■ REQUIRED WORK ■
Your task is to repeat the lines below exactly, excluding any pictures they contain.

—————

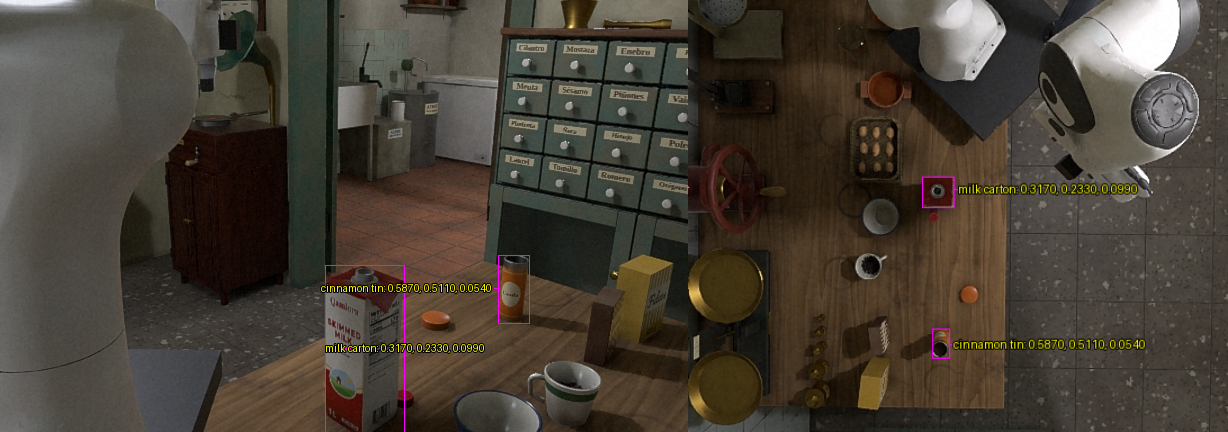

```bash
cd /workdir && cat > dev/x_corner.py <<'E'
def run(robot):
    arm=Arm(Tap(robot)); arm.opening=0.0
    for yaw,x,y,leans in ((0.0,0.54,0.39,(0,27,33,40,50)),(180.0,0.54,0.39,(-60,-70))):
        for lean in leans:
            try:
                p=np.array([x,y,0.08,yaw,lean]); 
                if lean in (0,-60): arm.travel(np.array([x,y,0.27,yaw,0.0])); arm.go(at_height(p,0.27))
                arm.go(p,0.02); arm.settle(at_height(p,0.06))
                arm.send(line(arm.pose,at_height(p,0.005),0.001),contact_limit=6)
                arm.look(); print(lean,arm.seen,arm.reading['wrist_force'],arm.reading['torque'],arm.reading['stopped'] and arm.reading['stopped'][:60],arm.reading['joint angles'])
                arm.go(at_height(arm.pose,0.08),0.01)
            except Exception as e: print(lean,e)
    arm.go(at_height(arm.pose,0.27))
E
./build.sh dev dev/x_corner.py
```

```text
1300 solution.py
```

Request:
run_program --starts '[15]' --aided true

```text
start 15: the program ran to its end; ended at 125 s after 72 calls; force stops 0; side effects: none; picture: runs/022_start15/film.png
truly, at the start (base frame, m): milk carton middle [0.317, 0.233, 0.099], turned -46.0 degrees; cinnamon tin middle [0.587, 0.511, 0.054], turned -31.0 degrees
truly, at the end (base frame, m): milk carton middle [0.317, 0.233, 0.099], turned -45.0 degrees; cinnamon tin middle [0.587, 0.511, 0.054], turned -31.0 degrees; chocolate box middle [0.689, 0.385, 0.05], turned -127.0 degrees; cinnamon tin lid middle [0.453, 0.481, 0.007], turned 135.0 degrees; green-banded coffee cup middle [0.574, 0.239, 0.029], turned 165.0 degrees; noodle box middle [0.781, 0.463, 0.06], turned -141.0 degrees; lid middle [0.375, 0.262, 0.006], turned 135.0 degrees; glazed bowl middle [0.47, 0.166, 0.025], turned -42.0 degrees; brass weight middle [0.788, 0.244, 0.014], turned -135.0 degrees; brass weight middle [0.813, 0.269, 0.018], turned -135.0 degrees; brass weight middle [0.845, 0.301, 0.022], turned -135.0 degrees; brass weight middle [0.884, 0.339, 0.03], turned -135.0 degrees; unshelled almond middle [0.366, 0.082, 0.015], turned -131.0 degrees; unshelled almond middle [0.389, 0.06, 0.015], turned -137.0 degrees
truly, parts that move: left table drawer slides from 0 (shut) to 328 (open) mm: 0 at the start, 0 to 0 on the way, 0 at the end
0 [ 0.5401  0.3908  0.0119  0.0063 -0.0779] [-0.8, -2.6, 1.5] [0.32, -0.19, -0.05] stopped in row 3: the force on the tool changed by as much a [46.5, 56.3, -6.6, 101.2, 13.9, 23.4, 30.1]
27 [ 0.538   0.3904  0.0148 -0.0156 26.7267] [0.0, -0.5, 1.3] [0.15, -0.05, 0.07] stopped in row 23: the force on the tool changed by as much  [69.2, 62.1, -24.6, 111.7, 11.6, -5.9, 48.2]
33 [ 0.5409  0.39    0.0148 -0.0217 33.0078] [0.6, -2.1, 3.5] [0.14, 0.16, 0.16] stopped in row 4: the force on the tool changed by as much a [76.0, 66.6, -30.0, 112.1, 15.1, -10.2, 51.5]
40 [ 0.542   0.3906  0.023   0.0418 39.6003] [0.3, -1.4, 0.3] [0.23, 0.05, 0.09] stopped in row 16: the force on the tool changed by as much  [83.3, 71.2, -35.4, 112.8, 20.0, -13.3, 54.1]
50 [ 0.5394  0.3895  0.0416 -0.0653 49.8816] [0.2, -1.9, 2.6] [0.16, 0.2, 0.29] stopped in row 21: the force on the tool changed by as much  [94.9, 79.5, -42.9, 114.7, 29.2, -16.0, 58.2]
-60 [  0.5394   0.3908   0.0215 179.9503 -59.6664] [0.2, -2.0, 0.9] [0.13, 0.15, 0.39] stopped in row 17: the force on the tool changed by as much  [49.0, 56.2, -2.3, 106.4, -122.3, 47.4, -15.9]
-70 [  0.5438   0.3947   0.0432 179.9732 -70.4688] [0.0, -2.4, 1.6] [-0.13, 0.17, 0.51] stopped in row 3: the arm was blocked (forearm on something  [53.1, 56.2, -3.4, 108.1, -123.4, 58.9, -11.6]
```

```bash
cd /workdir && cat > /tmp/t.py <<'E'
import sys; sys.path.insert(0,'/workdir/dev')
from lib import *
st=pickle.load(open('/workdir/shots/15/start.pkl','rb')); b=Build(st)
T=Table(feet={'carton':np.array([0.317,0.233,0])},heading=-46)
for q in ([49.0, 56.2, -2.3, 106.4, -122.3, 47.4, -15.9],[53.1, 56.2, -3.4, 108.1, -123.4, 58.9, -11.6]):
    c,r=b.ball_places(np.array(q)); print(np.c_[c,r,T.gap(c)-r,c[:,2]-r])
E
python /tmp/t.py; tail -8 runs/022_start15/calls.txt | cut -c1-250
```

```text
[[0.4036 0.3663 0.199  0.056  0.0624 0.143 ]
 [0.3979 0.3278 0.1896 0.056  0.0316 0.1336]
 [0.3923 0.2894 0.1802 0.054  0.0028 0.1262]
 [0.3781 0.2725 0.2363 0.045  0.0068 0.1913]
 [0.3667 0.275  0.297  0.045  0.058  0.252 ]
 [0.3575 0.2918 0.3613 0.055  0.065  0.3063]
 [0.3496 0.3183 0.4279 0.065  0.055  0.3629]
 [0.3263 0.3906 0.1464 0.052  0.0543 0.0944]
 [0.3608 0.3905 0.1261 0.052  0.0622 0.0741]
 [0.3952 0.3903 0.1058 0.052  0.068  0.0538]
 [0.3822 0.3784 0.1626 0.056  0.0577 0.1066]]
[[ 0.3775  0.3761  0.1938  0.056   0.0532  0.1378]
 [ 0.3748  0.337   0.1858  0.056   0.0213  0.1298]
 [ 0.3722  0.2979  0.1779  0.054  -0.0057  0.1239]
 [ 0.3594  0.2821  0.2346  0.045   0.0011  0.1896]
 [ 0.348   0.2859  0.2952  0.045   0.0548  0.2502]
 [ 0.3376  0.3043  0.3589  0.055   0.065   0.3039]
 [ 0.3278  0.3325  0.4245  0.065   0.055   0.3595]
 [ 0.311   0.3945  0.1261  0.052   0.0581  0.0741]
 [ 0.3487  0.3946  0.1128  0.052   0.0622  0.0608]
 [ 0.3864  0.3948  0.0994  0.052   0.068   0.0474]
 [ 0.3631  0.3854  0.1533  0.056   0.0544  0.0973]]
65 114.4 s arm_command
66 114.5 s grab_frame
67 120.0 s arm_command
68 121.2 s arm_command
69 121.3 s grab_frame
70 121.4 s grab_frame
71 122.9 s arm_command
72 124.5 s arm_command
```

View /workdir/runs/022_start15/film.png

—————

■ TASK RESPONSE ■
```bash
cd /workdir && cat > dev/x_corner.py <<'E'
def run(robot):
    arm=Arm(Tap(robot)); arm.opening=0.0
    for yaw,x,y,leans in ((0.0,0.54,0.39,(0,27,33,40,50)),(180.0,0.54,0.39,(-60,-70))):
        for lean in leans:
            try:
                p=np.array([x,y,0.08,yaw,lean]); 
                if lean in (0,-60): arm.travel(np.array([x,y,0.27,yaw,0.0])); arm.go(at_height(p,0.27))
                arm.go(p,0.02); arm.settle(at_height(p,0.06))
                arm.send(line(arm.pose,at_height(p,0.005),0.001),contact_limit=6)
                arm.look(); print(lean,arm.seen,arm.reading['wrist_force'],arm.reading['torque'],arm.reading['stopped'] and arm.reading['stopped'][:60],arm.reading['joint angles'])
                arm.go(at_height(arm.pose,0.08),0.01)
            except Exception as e: print(lean,e)
    arm.go(at_height(arm.pose,0.27))
E
./build.sh dev dev/x_corner.py
```

```text
1300 solution.py
```

Request:
run_program --starts '[15]' --aided true

```text
start 15: the program ran to its end; ended at 125 s after 72 calls; force stops 0; side effects: none; picture: runs/022_start15/film.png
truly, at the start (base frame, m): milk carton middle [0.317, 0.233, 0.099], turned -46.0 degrees; cinnamon tin middle [0.587, 0.511, 0.054], turned -31.0 degrees
truly, at the end (base frame, m): milk carton middle [0.317, 0.233, 0.099], turned -45.0 degrees; cinnamon tin middle [0.587, 0.511, 0.054], turned -31.0 degrees; chocolate box middle [0.689, 0.385, 0.05], turned -127.0 degrees; cinnamon tin lid middle [0.453, 0.481, 0.007], turned 135.0 degrees; green-banded coffee cup middle [0.574, 0.239, 0.029], turned 165.0 degrees; noodle box middle [0.781, 0.463, 0.06], turned -141.0 degrees; lid middle [0.375, 0.262, 0.006], turned 135.0 degrees; glazed bowl middle [0.47, 0.166, 0.025], turned -42.0 degrees; brass weight middle [0.788, 0.244, 0.014], turned -135.0 degrees; brass weight middle [0.813, 0.269, 0.018], turned -135.0 degrees; brass weight middle [0.845, 0.301, 0.022], turned -135.0 degrees; brass weight middle [0.884, 0.339, 0.03], turned -135.0 degrees; unshelled almond middle [0.366, 0.082, 0.015], turned -131.0 degrees; unshelled almond middle [0.389, 0.06, 0.015], turned -137.0 degrees
truly, parts that move: left table drawer slides from 0 (shut) to 328 (open) mm: 0 at the start, 0 to 0 on the way, 0 at the end
0 [ 0.5401  0.3908  0.0119  0.0063 -0.0779] [-0.8, -2.6, 1.5] [0.32, -0.19, -0.05] stopped in row 3: the force on the tool changed by as much a [46.5, 56.3, -6.6, 101.2, 13.9, 23.4, 30.1]
27 [ 0.538   0.3904  0.0148 -0.0156 26.7267] [0.0, -0.5, 1.3] [0.15, -0.05, 0.07] stopped in row 23: the force on the tool changed by as much  [69.2, 62.1, -24.6, 111.7, 11.6, -5.9, 48.2]
33 [ 0.5409  0.39    0.0148 -0.0217 33.0078] [0.6, -2.1, 3.5] [0.14, 0.16, 0.16] stopped in row 4: the force on the tool changed by as much a [76.0, 66.6, -30.0, 112.1, 15.1, -10.2, 51.5]
40 [ 0.542   0.3906  0.023   0.0418 39.6003] [0.3, -1.4, 0.3] [0.23, 0.05, 0.09] stopped in row 16: the force on the tool changed by as much  [83.3, 71.2, -35.4, 112.8, 20.0, -13.3, 54.1]
50 [ 0.5394  0.3895  0.0416 -0.0653 49.8816] [0.2, -1.9, 2.6] [0.16, 0.2, 0.29] stopped in row 21: the force on the tool changed by as much  [94.9, 79.5, -42.9, 114.7, 29.2, -16.0, 58.2]
-60 [  0.5394   0.3908   0.0215 179.9503 -59.6664] [0.2, -2.0, 0.9] [0.13, 0.15, 0.39] stopped in row 17: the force on the tool changed by as much  [49.0, 56.2, -2.3, 106.4, -122.3, 47.4, -15.9]
-70 [  0.5438   0.3947   0.0432 179.9732 -70.4688] [0.0, -2.4, 1.6] [-0.13, 0.17, 0.51] stopped in row 3: the arm was blocked (forearm on something  [53.1, 56.2, -3.4, 108.1, -123.4, 58.9, -11.6]
```

```bash
cd /workdir && cat > /tmp/t.py <<'E'
import sys; sys.path.insert(0,'/workdir/dev')
from lib import *
st=pickle.load(open('/workdir/shots/15/start.pkl','rb')); b=Build(st)
T=Table(feet={'carton':np.array([0.317,0.233,0])},heading=-46)
for q in ([49.0, 56.2, -2.3, 106.4, -122.3, 47.4, -15.9],[53.1, 56.2, -3.4, 108.1, -123.4, 58.9, -11.6]):
    c,r=b.ball_places(np.array(q)); print(np.c_[c,r,T.gap(c)-r,c[:,2]-r])
E
python /tmp/t.py; tail -8 runs/022_start15/calls.txt | cut -c1-250
```

```text
[[0.4036 0.3663 0.199  0.056  0.0624 0.143 ]
 [0.3979 0.3278 0.1896 0.056  0.0316 0.1336]
 [0.3923 0.2894 0.1802 0.054  0.0028 0.1262]
 [0.3781 0.2725 0.2363 0.045  0.0068 0.1913]
 [0.3667 0.275  0.297  0.045  0.058  0.252 ]
 [0.3575 0.2918 0.3613 0.055  0.065  0.3063]
 [0.3496 0.3183 0.4279 0.065  0.055  0.3629]
 [0.3263 0.3906 0.1464 0.052  0.0543 0.0944]
 [0.3608 0.3905 0.1261 0.052  0.0622 0.0741]
 [0.3952 0.3903 0.1058 0.052  0.068  0.0538]
 [0.3822 0.3784 0.1626 0.056  0.0577 0.1066]]
[[ 0.3775  0.3761  0.1938  0.056   0.0532  0.1378]
 [ 0.3748  0.337   0.1858  0.056   0.0213  0.1298]
 [ 0.3722  0.2979  0.1779  0.054  -0.0057  0.1239]
 [ 0.3594  0.2821  0.2346  0.045   0.0011  0.1896]
 [ 0.348   0.2859  0.2952  0.045   0.0548  0.2502]
 [ 0.3376  0.3043  0.3589  0.055   0.065   0.3039]
 [ 0.3278  0.3325  0.4245  0.065   0.055   0.3595]
 [ 0.311   0.3945  0.1261  0.052   0.0581  0.0741]
 [ 0.3487  0.3946  0.1128  0.052   0.0622  0.0608]
 [ 0.3864  0.3948  0.0994  0.052   0.068   0.0474]
 [ 0.3631  0.3854  0.1533  0.056   0.0544  0.0973]]
65 114.4 s arm_command
66 114.5 s grab_frame
67 120.0 s arm_command
68 121.2 s arm_command
69 121.3 s grab_frame
70 121.4 s grab_frame
71 122.9 s arm_command
72 124.5 s arm_command
```

View /workdir/runs/022_start15/film.png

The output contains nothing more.